State Bar Counsel are the internal affairs officers of the legal profession in each state. It is their job to investigate complaints and protests from the public against lawyers who do not deserve to practice.

Many lawyers view state bar counsel with resentment; they miss the fact that unchallenged unprofessional conduct of a few has a negative effect on everyone’s image. Counsel’s activities thus benefit all lawyers who abide by the rules.

Most complaints are filed against solo practitioners and attorneys in small firms.

This can be explained by poor management internal controls.

The result is often missed deadliness, poor communication with clients, and mismanagement of funds.

Dishonesty and neglect are the common basis of the majority of complaints. Judges and lawyers also file complaints against fellow lawyers.

Model Rule 8.3 (a) imposes a duty on attorneys to report professional misconduct.

Some states also require bar counsel investigation whenever a client files a civil action against an attorney. (Ronald W. Fuchs, "When the Bar Ethics Counsel Comes Knocking", The Compleat Lawyer, Fall 1993, Vol. 10, No. 4, Chicago, Illinois: American Bar Association (ABA), Section of General Practice, pp. 35-37).

In-Person Solicitation

In August 1998, the 11th U.S. Circuit Court of Appeals based in Atlanta, Georgia sided with the Georgia State Bar in upholding the prohibition against in-person solicitation by attorneys or their intermediaries, in a challenge brought by Chalker and his partner, Robert Falanga. Falanga vs. State Bar of Georgia, Nos. 96 B 8972, 96 B 9491, 97 B 8062 (Aug. 19, 1998).

Most states and Rule 7.3 of the ABA Model Rule of Professional Conduct have a similar prohibition.

Only four jurisdictions -- the District of Columbia, Maine, Montana and North Dakota -- generally permit in- person solicitation by lawyers or their agents.

The appellate court reversed a Northern District of Georgia Court ruling that a prophylactic bar on solicitation of clients violated the attorney’s right to free speech.

The appeals court said Falanga was similar to a Supreme Court case that upheld a bar on in-person solicitation of clients. Ohralik v. Ohio State Bar Assn, 436 U.S. 447 (1978).

In that case, the attorneys solicited accident victims at a hospital and at home. Falanga and Chalker did not personally solicit clients.

Instead, they bought lunch and offered free legal advice for chiropractors and doctors who recommended the lawyer’s services to patients and grieving family members.

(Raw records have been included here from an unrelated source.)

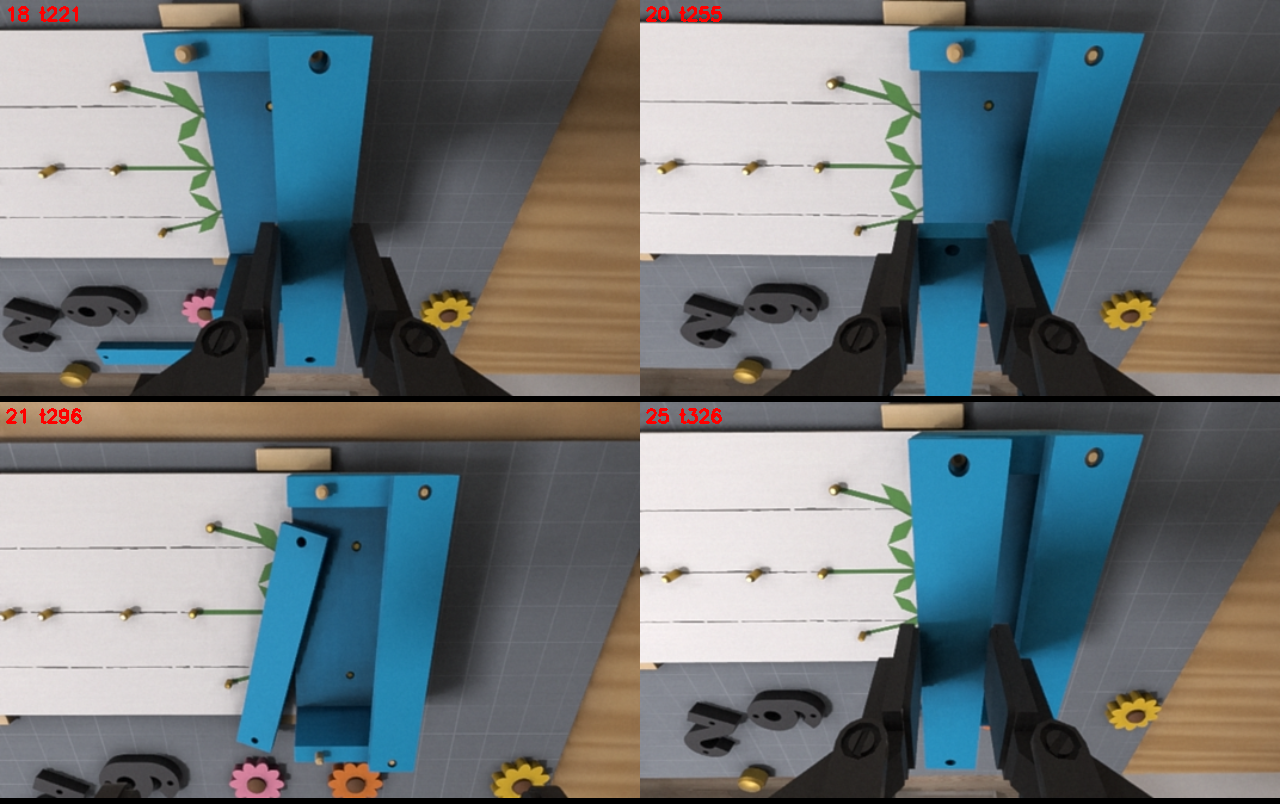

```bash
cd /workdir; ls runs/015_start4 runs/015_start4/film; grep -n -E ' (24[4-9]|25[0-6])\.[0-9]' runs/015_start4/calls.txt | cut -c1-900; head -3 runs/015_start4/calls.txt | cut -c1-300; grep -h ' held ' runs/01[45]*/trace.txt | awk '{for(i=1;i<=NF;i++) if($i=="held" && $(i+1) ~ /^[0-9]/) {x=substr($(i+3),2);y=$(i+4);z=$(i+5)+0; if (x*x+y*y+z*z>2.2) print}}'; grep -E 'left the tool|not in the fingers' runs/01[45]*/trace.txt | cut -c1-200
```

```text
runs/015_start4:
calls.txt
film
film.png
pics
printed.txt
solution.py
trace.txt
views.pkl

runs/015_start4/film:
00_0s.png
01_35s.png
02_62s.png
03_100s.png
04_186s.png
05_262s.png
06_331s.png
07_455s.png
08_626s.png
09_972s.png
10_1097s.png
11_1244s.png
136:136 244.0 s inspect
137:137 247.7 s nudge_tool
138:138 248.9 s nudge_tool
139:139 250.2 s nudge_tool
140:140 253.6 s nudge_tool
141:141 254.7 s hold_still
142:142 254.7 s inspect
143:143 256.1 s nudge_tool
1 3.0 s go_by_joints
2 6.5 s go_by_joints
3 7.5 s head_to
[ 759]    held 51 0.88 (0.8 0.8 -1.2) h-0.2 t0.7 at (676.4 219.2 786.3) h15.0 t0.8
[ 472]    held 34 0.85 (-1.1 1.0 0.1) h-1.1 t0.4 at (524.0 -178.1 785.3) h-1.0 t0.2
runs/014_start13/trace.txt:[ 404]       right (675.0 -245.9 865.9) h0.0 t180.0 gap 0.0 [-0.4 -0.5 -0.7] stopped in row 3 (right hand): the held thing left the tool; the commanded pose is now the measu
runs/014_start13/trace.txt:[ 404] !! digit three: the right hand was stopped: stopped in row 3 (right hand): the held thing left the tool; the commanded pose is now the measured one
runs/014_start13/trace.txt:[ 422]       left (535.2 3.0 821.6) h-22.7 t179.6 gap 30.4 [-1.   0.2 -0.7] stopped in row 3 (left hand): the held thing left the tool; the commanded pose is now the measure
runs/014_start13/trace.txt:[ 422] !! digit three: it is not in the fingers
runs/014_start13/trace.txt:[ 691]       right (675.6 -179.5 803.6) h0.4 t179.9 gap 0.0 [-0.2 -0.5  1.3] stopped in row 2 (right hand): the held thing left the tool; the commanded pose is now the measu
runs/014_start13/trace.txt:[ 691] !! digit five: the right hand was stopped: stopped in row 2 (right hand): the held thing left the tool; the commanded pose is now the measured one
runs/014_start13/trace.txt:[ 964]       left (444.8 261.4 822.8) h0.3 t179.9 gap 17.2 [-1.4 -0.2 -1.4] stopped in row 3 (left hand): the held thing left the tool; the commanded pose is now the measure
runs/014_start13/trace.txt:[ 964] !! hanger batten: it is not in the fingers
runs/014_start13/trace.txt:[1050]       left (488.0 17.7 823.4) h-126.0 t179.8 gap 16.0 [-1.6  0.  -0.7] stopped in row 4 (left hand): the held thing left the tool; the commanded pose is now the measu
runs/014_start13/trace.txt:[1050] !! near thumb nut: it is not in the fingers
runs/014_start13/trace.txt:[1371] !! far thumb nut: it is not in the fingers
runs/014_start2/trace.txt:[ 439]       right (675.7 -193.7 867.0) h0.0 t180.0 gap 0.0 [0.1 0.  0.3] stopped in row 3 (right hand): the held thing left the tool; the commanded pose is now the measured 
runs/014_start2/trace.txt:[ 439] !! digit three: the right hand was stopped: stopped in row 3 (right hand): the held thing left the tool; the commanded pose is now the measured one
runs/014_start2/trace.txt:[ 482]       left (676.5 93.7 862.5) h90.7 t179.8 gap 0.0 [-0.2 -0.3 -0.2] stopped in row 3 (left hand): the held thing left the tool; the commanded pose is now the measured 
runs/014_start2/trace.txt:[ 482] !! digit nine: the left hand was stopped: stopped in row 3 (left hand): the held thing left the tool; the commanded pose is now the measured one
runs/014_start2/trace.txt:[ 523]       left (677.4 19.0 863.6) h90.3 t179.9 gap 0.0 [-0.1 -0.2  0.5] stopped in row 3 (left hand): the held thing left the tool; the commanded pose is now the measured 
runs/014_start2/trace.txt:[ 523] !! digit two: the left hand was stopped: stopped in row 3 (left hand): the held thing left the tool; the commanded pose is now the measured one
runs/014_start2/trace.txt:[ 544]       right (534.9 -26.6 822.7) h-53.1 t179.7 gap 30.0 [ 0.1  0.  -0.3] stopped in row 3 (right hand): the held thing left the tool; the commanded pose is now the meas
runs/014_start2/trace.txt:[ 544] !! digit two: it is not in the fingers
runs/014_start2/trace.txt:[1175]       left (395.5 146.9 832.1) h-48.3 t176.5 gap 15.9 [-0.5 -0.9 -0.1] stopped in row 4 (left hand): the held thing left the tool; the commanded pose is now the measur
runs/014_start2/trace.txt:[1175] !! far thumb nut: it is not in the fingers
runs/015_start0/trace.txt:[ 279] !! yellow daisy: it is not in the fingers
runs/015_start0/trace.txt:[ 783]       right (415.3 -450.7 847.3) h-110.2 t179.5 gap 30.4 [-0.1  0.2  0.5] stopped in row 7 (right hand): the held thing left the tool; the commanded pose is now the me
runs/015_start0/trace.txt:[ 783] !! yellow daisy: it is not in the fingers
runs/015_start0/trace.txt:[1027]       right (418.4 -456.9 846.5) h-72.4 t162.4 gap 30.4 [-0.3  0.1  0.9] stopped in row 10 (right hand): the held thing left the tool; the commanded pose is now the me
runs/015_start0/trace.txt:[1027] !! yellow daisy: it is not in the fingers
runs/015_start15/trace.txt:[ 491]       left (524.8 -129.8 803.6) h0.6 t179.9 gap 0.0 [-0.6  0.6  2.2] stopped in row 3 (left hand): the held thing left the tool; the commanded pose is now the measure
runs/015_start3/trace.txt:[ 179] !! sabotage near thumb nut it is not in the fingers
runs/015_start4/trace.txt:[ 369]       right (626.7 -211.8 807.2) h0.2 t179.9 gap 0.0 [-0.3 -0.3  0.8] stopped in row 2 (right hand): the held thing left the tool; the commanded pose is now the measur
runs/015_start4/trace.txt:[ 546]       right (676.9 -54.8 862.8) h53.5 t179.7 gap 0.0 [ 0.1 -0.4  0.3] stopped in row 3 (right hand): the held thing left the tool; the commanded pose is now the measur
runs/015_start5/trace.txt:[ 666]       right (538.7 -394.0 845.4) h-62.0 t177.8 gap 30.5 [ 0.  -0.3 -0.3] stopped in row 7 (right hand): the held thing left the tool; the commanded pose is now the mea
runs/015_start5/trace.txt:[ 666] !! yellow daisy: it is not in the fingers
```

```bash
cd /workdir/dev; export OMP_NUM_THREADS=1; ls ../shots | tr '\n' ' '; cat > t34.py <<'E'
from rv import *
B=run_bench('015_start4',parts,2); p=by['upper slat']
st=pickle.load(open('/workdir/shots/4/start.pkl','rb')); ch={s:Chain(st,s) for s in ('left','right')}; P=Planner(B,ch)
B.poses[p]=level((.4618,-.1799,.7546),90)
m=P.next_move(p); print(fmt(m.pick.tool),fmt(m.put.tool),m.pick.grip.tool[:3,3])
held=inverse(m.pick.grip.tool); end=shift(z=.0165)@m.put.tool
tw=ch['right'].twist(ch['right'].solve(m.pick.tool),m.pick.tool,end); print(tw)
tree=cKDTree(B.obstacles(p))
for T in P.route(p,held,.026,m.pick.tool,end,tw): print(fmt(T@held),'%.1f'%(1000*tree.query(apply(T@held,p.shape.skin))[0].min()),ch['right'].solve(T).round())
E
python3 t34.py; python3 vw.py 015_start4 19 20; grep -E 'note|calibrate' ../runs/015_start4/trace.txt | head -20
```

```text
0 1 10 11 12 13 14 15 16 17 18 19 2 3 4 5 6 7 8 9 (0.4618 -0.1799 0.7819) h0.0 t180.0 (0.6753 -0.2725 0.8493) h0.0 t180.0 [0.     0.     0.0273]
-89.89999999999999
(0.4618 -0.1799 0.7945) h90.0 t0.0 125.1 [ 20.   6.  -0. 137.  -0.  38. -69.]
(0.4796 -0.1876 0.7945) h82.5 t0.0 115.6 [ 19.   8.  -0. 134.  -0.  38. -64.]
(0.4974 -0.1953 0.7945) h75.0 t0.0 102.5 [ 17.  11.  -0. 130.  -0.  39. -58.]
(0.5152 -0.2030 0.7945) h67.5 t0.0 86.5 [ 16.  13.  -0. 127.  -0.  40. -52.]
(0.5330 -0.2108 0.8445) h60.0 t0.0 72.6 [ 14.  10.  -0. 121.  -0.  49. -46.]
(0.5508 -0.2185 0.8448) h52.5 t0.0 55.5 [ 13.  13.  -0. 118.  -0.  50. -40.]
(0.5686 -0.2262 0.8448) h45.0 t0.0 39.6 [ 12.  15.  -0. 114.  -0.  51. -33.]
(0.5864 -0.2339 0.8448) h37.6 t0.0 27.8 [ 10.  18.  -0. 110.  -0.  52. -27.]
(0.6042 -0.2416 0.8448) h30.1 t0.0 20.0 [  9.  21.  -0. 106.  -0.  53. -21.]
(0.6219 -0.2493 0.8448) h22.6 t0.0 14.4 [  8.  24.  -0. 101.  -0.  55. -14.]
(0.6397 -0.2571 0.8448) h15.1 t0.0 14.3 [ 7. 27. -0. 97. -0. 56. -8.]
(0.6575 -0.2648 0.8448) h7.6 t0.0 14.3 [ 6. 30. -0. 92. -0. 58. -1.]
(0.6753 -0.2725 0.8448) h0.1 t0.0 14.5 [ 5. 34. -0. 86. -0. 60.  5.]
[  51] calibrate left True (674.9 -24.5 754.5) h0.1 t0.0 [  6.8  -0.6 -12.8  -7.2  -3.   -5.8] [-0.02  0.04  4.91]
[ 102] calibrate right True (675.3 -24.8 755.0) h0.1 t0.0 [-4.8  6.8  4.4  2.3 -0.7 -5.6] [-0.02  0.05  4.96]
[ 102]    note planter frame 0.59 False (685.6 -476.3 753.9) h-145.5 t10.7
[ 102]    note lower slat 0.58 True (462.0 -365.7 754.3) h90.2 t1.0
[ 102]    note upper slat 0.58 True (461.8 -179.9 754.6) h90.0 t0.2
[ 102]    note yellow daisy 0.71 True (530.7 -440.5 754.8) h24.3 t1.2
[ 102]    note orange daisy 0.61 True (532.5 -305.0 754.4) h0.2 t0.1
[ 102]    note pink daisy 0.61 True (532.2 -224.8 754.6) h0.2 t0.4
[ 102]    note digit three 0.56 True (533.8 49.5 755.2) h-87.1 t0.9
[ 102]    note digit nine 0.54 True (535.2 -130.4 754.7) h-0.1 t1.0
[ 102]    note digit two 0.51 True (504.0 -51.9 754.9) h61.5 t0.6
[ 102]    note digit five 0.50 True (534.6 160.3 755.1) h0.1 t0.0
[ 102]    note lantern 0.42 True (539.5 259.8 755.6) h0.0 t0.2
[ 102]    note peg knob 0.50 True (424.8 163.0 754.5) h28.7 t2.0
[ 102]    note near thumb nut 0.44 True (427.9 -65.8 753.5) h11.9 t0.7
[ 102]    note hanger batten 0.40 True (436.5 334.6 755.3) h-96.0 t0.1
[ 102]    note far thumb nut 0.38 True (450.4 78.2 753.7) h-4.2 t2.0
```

Falanga and Chalker had asked the appellate court to follow the US Supreme Court’s holding in Edenfield vs. Fane, 597 U.S. 761 (1993), which held unconstitutional a total ban on in-person solicitation by certified public accountants.

But the appeals court found that Ohralik governed their case because there was a greater danger of overreaching by lawyers, trained in the art of persuasion, in soliciting personal injury clients than by CPAs soliciting experienced business clients.

Less clear is whether more modern, less intensive kinds of clients solicitation can be banned.

Can a lawyer solicit by e-mail? By message left on an answering machine?

Future courts may have to decide.

(See: Hope Vines Samborn, "Trends in the Law: Cloudy Standards For Rainmaking", ABA Journal, November 1998. Chicago, Illinois: American Bar Association (ABA), p. 30).